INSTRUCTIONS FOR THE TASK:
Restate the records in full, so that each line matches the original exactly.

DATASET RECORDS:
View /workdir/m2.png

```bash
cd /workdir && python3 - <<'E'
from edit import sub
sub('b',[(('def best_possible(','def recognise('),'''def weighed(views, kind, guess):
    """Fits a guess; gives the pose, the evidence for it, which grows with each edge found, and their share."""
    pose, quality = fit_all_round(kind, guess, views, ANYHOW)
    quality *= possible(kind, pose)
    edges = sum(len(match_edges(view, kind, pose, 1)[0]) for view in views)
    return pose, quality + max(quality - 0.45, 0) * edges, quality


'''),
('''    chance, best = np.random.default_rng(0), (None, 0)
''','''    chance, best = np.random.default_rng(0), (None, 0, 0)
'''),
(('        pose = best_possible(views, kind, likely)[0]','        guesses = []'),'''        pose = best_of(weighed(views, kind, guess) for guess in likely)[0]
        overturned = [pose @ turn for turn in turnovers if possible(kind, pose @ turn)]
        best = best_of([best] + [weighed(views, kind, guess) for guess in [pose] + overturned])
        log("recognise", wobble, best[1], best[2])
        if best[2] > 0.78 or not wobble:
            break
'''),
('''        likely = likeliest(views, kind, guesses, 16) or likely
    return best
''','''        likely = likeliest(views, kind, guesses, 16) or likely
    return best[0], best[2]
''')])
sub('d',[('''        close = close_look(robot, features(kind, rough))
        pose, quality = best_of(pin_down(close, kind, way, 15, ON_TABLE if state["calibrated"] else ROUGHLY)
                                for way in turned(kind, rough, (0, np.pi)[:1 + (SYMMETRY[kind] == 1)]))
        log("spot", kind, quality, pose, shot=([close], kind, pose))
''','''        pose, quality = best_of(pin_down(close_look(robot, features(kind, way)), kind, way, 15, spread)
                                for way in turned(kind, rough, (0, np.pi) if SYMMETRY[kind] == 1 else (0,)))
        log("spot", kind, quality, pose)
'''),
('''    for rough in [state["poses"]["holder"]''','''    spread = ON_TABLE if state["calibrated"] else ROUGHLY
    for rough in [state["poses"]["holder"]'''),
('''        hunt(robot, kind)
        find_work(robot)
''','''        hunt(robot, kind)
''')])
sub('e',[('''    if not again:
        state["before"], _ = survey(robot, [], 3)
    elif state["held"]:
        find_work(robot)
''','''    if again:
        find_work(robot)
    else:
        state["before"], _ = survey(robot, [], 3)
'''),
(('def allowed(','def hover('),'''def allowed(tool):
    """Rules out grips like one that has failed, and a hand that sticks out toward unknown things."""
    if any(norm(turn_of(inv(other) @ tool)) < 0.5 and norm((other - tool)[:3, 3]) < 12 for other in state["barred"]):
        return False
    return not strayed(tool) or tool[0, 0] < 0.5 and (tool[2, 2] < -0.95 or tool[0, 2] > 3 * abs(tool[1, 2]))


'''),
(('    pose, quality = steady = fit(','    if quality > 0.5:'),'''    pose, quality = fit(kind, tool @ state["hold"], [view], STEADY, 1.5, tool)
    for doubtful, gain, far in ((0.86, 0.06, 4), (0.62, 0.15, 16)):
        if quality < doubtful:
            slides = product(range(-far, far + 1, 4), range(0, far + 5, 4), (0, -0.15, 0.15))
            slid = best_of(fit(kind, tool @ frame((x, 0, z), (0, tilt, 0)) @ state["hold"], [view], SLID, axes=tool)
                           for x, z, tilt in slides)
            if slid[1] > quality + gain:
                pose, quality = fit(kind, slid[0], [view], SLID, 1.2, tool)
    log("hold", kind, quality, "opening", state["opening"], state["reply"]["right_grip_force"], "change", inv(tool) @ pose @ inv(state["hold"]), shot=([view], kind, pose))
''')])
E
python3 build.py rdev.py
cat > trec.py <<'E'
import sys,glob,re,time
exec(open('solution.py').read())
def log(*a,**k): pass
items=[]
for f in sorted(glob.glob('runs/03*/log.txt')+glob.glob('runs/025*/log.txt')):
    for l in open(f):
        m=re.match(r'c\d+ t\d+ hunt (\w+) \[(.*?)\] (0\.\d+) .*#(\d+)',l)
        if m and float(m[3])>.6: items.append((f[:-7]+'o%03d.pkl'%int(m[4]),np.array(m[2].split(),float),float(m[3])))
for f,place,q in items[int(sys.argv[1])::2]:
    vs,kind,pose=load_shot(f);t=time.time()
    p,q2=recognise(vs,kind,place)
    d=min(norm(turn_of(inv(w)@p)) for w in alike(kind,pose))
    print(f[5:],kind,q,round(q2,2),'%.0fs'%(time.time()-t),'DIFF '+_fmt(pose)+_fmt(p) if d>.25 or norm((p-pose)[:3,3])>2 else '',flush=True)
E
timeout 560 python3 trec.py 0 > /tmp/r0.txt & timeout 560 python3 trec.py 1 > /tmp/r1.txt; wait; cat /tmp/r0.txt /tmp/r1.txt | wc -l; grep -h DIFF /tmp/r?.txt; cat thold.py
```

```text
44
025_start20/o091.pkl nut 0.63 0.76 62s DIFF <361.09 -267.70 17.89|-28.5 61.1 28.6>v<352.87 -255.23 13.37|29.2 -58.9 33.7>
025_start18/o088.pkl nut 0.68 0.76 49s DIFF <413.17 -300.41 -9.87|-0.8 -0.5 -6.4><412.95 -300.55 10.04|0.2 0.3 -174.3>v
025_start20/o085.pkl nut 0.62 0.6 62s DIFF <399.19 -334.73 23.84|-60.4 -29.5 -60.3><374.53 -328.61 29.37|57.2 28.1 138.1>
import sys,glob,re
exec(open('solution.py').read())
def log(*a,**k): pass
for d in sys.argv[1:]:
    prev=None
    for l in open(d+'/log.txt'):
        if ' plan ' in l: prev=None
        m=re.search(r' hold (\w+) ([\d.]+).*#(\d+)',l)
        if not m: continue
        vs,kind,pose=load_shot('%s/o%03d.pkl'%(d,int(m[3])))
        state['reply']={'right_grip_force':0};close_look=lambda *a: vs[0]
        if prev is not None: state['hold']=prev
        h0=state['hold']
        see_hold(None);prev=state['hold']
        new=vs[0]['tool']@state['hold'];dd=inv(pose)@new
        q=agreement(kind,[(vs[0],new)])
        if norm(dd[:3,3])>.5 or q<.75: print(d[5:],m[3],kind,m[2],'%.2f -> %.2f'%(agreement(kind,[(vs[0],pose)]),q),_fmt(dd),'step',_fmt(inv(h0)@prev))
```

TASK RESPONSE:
View /workdir/m2.png

```bash
cd /workdir && python3 - <<'E'
from edit import sub
sub('b',[(('def best_possible(','def recognise('),'''def weighed(views, kind, guess):
    """Fits a guess; gives the pose, the evidence for it, which grows with each edge found, and their share."""
    pose, quality = fit_all_round(kind, guess, views, ANYHOW)
    quality *= possible(kind, pose)
    edges = sum(len(match_edges(view, kind, pose, 1)[0]) for view in views)
    return pose, quality + max(quality - 0.45, 0) * edges, quality


'''),
('''    chance, best = np.random.default_rng(0), (None, 0)
''','''    chance, best = np.random.default_rng(0), (None, 0, 0)
'''),
(('        pose = best_possible(views, kind, likely)[0]','        guesses = []'),'''        pose = best_of(weighed(views, kind, guess) for guess in likely)[0]
        overturned = [pose @ turn for turn in turnovers if possible(kind, pose @ turn)]
        best = best_of([best] + [weighed(views, kind, guess) for guess in [pose] + overturned])
        log("recognise", wobble, best[1], best[2])
        if best[2] > 0.78 or not wobble:
            break
'''),
('''        likely = likeliest(views, kind, guesses, 16) or likely
    return best
''','''        likely = likeliest(views, kind, guesses, 16) or likely
    return best[0], best[2]
''')])
sub('d',[('''        close = close_look(robot, features(kind, rough))
        pose, quality = best_of(pin_down(close, kind, way, 15, ON_TABLE if state["calibrated"] else ROUGHLY)
                                for way in turned(kind, rough, (0, np.pi)[:1 + (SYMMETRY[kind] == 1)]))
        log("spot", kind, quality, pose, shot=([close], kind, pose))
''','''        pose, quality = best_of(pin_down(close_look(robot, features(kind, way)), kind, way, 15, spread)
                                for way in turned(kind, rough, (0, np.pi) if SYMMETRY[kind] == 1 else (0,)))
        log("spot", kind, quality, pose)
'''),
('''    for rough in [state["poses"]["holder"]''','''    spread = ON_TABLE if state["calibrated"] else ROUGHLY
    for rough in [state["poses"]["holder"]'''),
('''        hunt(robot, kind)
        find_work(robot)
''','''        hunt(robot, kind)
''')])
sub('e',[('''    if not again:
        state["before"], _ = survey(robot, [], 3)
    elif state["held"]:
        find_work(robot)
''','''    if again:
        find_work(robot)
    else:
        state["before"], _ = survey(robot, [], 3)
'''),
(('def allowed(','def hover('),'''def allowed(tool):
    """Rules out grips like one that has failed, and a hand that sticks out toward unknown things."""
    if any(norm(turn_of(inv(other) @ tool)) < 0.5 and norm((other - tool)[:3, 3]) < 12 for other in state["barred"]):
        return False
    return not strayed(tool) or tool[0, 0] < 0.5 and (tool[2, 2] < -0.95 or tool[0, 2] > 3 * abs(tool[1, 2]))


'''),
(('    pose, quality = steady = fit(','    if quality > 0.5:'),'''    pose, quality = fit(kind, tool @ state["hold"], [view], STEADY, 1.5, tool)
    for doubtful, gain, far in ((0.86, 0.06, 4), (0.62, 0.15, 16)):
        if quality < doubtful:
            slides = product(range(-far, far + 1, 4), range(0, far + 5, 4), (0, -0.15, 0.15))
            slid = best_of(fit(kind, tool @ frame((x, 0, z), (0, tilt, 0)) @ state["hold"], [view], SLID, axes=tool)
                           for x, z, tilt in slides)
            if slid[1] > quality + gain:
                pose, quality = fit(kind, slid[0], [view], SLID, 1.2, tool)
    log("hold", kind, quality, "opening", state["opening"], state["reply"]["right_grip_force"], "change", inv(tool) @ pose @ inv(state["hold"]), shot=([view], kind, pose))
''')])
E
python3 build.py rdev.py
cat > trec.py <<'E'
import sys,glob,re,time
exec(open('solution.py').read())
def log(*a,**k): pass
items=[]
for f in sorted(glob.glob('runs/03*/log.txt')+glob.glob('runs/025*/log.txt')):
    for l in open(f):
        m=re.match(r'c\d+ t\d+ hunt (\w+) \[(.*?)\] (0\.\d+) .*#(\d+)',l)
        if m and float(m[3])>.6: items.append((f[:-7]+'o%03d.pkl'%int(m[4]),np.array(m[2].split(),float),float(m[3])))
for f,place,q in items[int(sys.argv[1])::2]:
    vs,kind,pose=load_shot(f);t=time.time()
    p,q2=recognise(vs,kind,place)
    d=min(norm(turn_of(inv(w)@p)) for w in alike(kind,pose))
    print(f[5:],kind,q,round(q2,2),'%.0fs'%(time.time()-t),'DIFF '+_fmt(pose)+_fmt(p) if d>.25 or norm((p-pose)[:3,3])>2 else '',flush=True)
E
timeout 560 python3 trec.py 0 > /tmp/r0.txt & timeout 560 python3 trec.py 1 > /tmp/r1.txt; wait; cat /tmp/r0.txt /tmp/r1.txt | wc -l; grep -h DIFF /tmp/r?.txt; cat thold.py
```

```text
44
025_start20/o091.pkl nut 0.63 0.76 62s DIFF <361.09 -267.70 17.89|-28.5 61.1 28.6>v<352.87 -255.23 13.37|29.2 -58.9 33.7>
025_start18/o088.pkl nut 0.68 0.76 49s DIFF <413.17 -300.41 -9.87|-0.8 -0.5 -6.4><412.95 -300.55 10.04|0.2 0.3 -174.3>v
025_start20/o085.pkl nut 0.62 0.6 62s DIFF <399.19 -334.73 23.84|-60.4 -29.5 -60.3><374.53 -328.61 29.37|57.2 28.1 138.1>
import sys,glob,re
exec(open('solution.py').read())
def log(*a,**k): pass
for d in sys.argv[1:]:
    prev=None
    for l in open(d+'/log.txt'):
        if ' plan ' in l: prev=None
        m=re.search(r' hold (\w+) ([\d.]+).*#(\d+)',l)
        if not m: continue
        vs,kind,pose=load_shot('%s/o%03d.pkl'%(d,int(m[3])))
        state['reply']={'right_grip_force':0};close_look=lambda *a: vs[0]
        if prev is not None: state['hold']=prev
        h0=state['hold']
        see_hold(None);prev=state['hold']
        new=vs[0]['tool']@state['hold'];dd=inv(pose)@new
        q=agreement(kind,[(vs[0],new)])
        if norm(dd[:3,3])>.5 or q<.75: print(d[5:],m[3],kind,m[2],'%.2f -> %.2f'%(agreement(kind,[(vs[0],pose)]),q),_fmt(dd),'step',_fmt(inv(h0)@prev))
```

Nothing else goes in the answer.